L’ancien maire de Cap-de-la-Madeleine, J.-Réal Desrosiers, est décédé le 16 août dernier à l’âge de 105 ans. Son successeur à la mairie de l’ancienne ville, Jean-Claude Beaumier, tenait à lui rendre ici un hommage bien senti.

Hommage à J.-Réal Desrosiers

OPINIONS / Le premier dimanche de novembre 1973, les électeurs du district numéro 2 de la défunte Ville de Cap-de-la-Madeleine me faisaient l’honneur de m’élire conseiller de leur quartier. J.-Réal Desrosiers en était le maire depuis douze ans et quatre nouveaux conseillers échevins prenaient place autour de la table du conseil.

L’auteur, Jean-Claude Beaumier, a été maire de Cap-de-la-Madeleine de 1981 à 1993.

Nous arrivions tous les quatre avec plein de projets et des commandes venant de nos concitoyens. De l’ancien conseil, seuls M. Jean-Paul Lavergne et M. Lionel Rheault avaient été réélus. Les quatre néophytes étaient Laurent Lavergne, Onil Vallières, Claude Champoux et moi-même.

Les premières séances du conseil furent un peu froides; nous étions considérés comme une nouvelle garde et surtout nous étions trois de moins de quarante ans. Mais le tact de Monsieur Desrosiers a vite fait de rassembler tout ce beau monde et de faire l’unanimité autour d’une gestion dont le dénominateur commun était la capacité de payer de nos contribuables.

Les huit années passées avec le maire Desrosiers m’ont permis de constater toute l’évolution qu’a connue Cap-de-la-Madeleine sous sa gouverne et comment il était apprécié par les contribuables. Son implication au sein de l’Union des municipalités du Québec – il en fut le président en 1970-1971 –, a fait rayonner notre ville. Il fut aussi un ardent partisan des jumelages et des échanges intervilles: Red Deer en Alberta et Châteaudun en France. De 1961 à 1981, la ville a connu un essor remarquable. Comme premier magistrat, M. Desrosiers a exigé un véritable plan d’urbanisme avec une vision d’avenir.
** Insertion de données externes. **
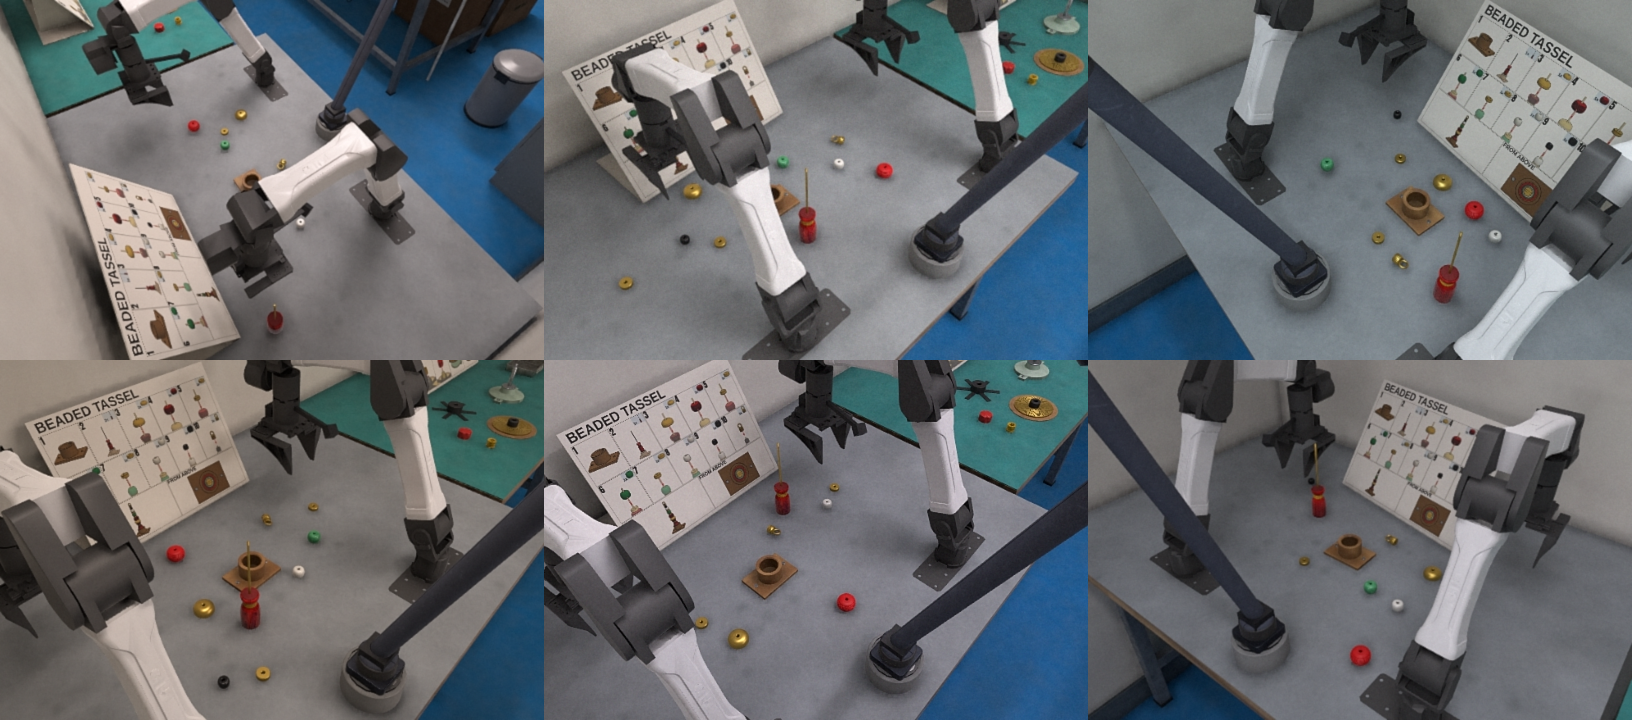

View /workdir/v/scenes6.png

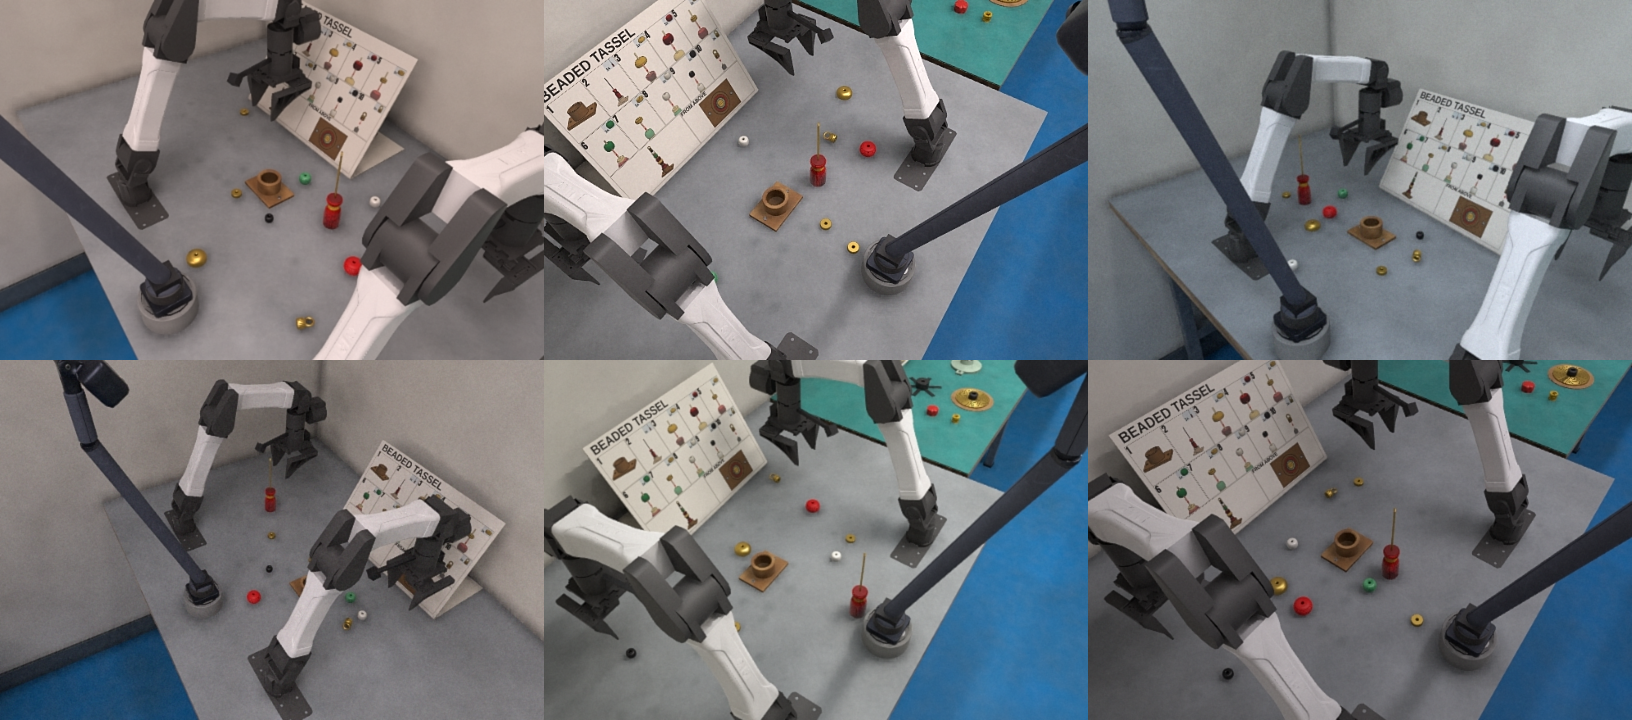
Il serait présomptueux de ma part de vouloir résumer la carrière remarquable de Monsieur J.-Réal, comme l’appelaient affectueusement les concitoyens.

Avec la disparition de notre ville et le temps qui efface bien les empreintes laissées par des hommes d’exception, j’ai voulu en tant que le dernier survivant élu de l’époque du maire Desrosiers rendre un hommage posthume à un homme qui a dédié plus de vingt ans de sa vie au service de ses concitoyens. C’était un homme bon, honnête, travailleur acharné et administrateur dévoué. Malgré les divergences que nous avons eues, il a mon admiration pour ce qu’il a réalisé. Je tenais à lui rendre cet hommage même si présentement je suis loin de chez moi.

À ses proches, mes plus sincères condoléances.